Он замолчал. Я попросил разрешения посмотреть книги.
И правда хотел глянуть – но была и еще одна мысль. Мне почему-то приспичило узнать – что же такое я привез этому Комментатору от Киприадиса? Что могло быть внутри? Может, он все же откроет пакет – надо просто чуть подождать?
Но он убрал его куда-то в прилавок.
Книги стояли на полках как попало – иногда тесно прижавшись одна к другой, иногда развалившись привольно, чуть приоткрыв страницы, заманивая. Я аккуратно перебирал толстые и тонкие томики, разглядывал корешки и обрезы – встречались золотые и серебряные – читал, где мог, названия. Из всего, что увидел, заинтересовал меня только старый, 1903 года издания «Граф Монте-Кристо» на русском языке – и то исключительно с точки зрения внешней красоты: темно-синяя кожа на обложке, удивительные иллюстрации. Книгу я читал; ее все зэки читают – и все на первом сроке.
Потом мы пили чай. Чай у него был странный – светло-желтый, без сахара, вкусом больше напоминавший какую-то траву, вроде смородиновых листьев или чабреца – но вкусный. Он рассказывал о себе, но немного. Оказалось, не киргиз и не казах, а китаец, но в Москве живет с детства, поэтому по-русски говорит хорошо, без всякого акцента.
Я вспоминал тоже – почему-то все время Харьков; мой дом – двадцать первый по Бармалеевой, с решетками на балконах и маскаронами в виде львиных морд. Вспоминал пересечение Рымарской и Бурлацкого спуска, где берет начало Университетская улица…

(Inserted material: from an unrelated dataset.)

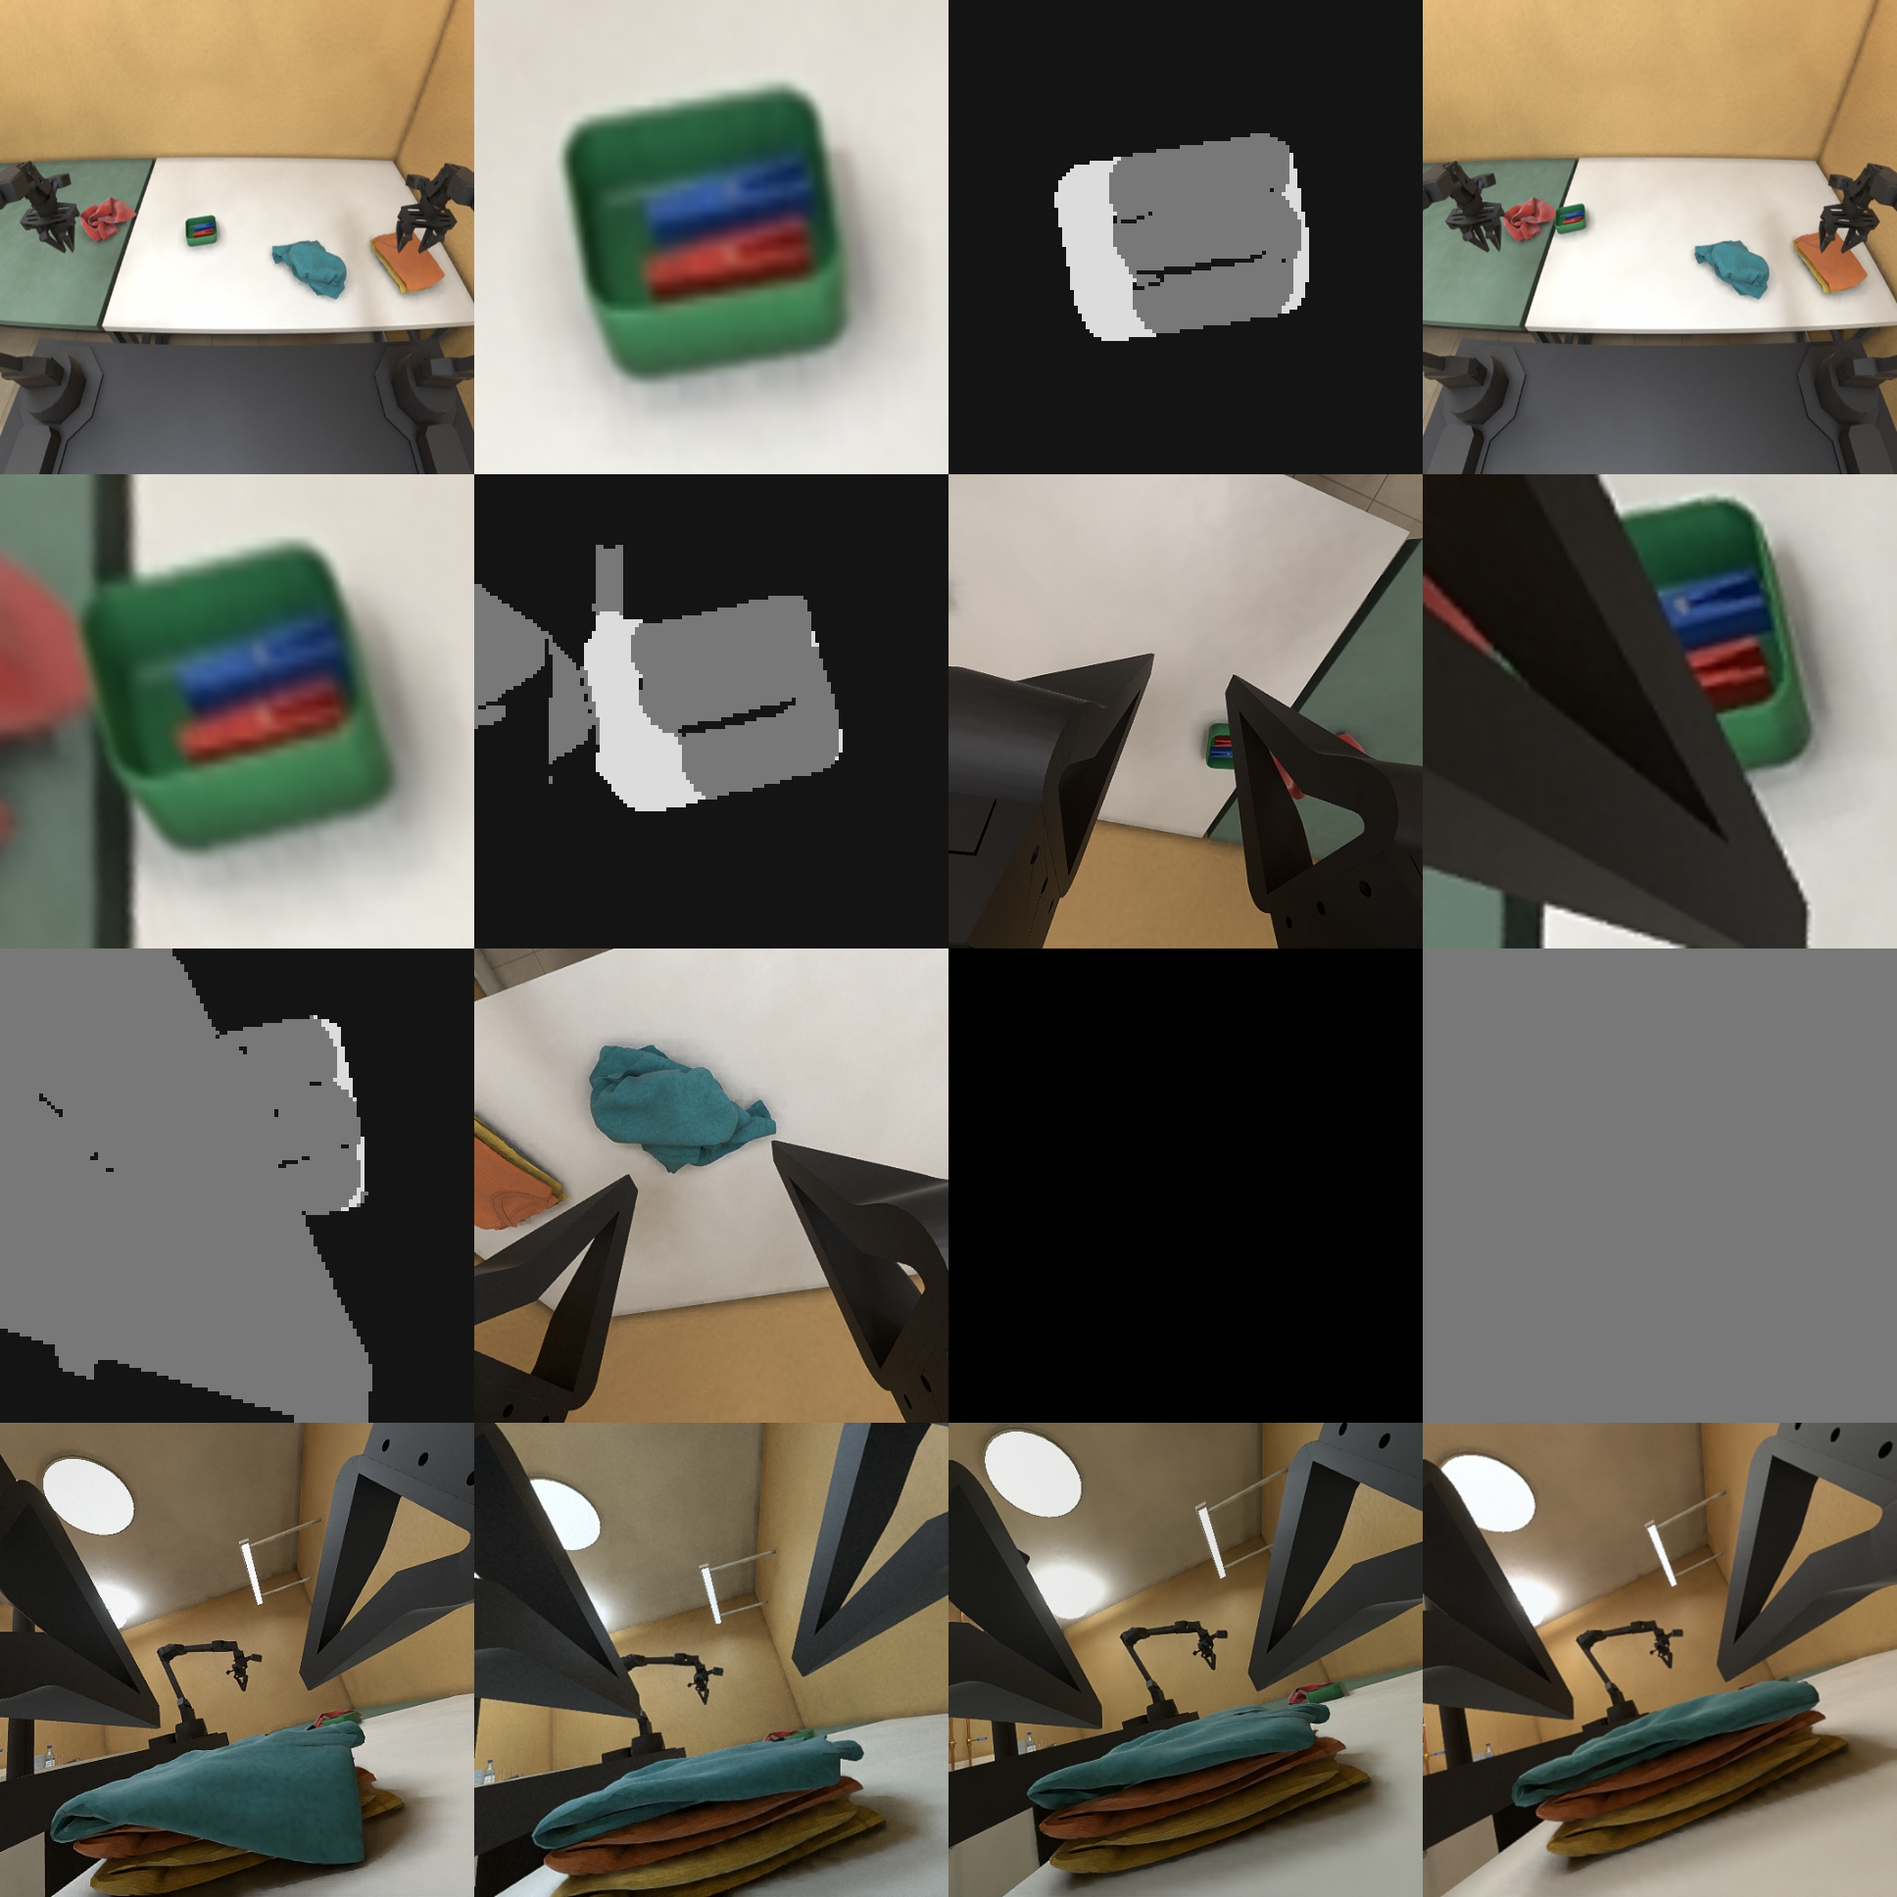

Комментатор слушал внимательно, с интересом, переспрашивал, уточнял; очень понравилось ему происхождение еще одного названия – района Москалевка: не от «москалей» вовсе, как считали некоторые, а от двух еврейских имен – Моська и Левка. Район был воровским; пока отцу – главному инженеру фабрики «Красный водник» – не выделили квартиру, мы жили там; сосед дядя Паша был маминым любимцем – культурный, сразу видно, – говорила она до того самого дня, как бабка-горбунья из второго дома не объяснила, кто он такой и чем занимается. После этого мать, потрясенная до глубины души, запретила мне ходить к дяде Паше в гости, а сама здоровалась с ним сквозь зубы. Я-то, конечно, быстро наплевал на ее наказы и поучения – и почти каждый день после школы бежал первым делом к нему: там был телевизор, всегда полно вкусной еды; там я научился играть в карты…
Так и сидели – почти по-семейному; посетителей не было – и тут я снова услышал это…
Опять – ту же самую уродливую музыку без мелодии; странно, что я ее узнал. Но ведь узнал, это точно была она, доносилась откуда-то рядом, видимо, из соседнего помещения. Наверное, я вздрогнул, потому что Комментатор оборвал свою фразу на середине, взглянул на меня внимательно, сказал:
– Что, пробирает?
– Да, жутковато, – признался я. – Что за музыка, не знаете?
– Альфред Шнитке, Concerto Grosso. Первый концерт.
Я почему-то почувствовал облегчение: факт, что у терзающих скрипочек был автор и название, странно успокоил. Объяснять ничего не стал – но Мингьярович меня понял: не спрашивал, не смотрел, молча допивал свой чай.
В лавку вошел тощий студент в наушниках, за ним – дама с болонкой на руках. Владимир Мингьярович поднялся им навстречу – показывать, улыбаться, продавать. Я попрощался и вышел. Жаль, не получилось все-таки посмотреть, что в свертке…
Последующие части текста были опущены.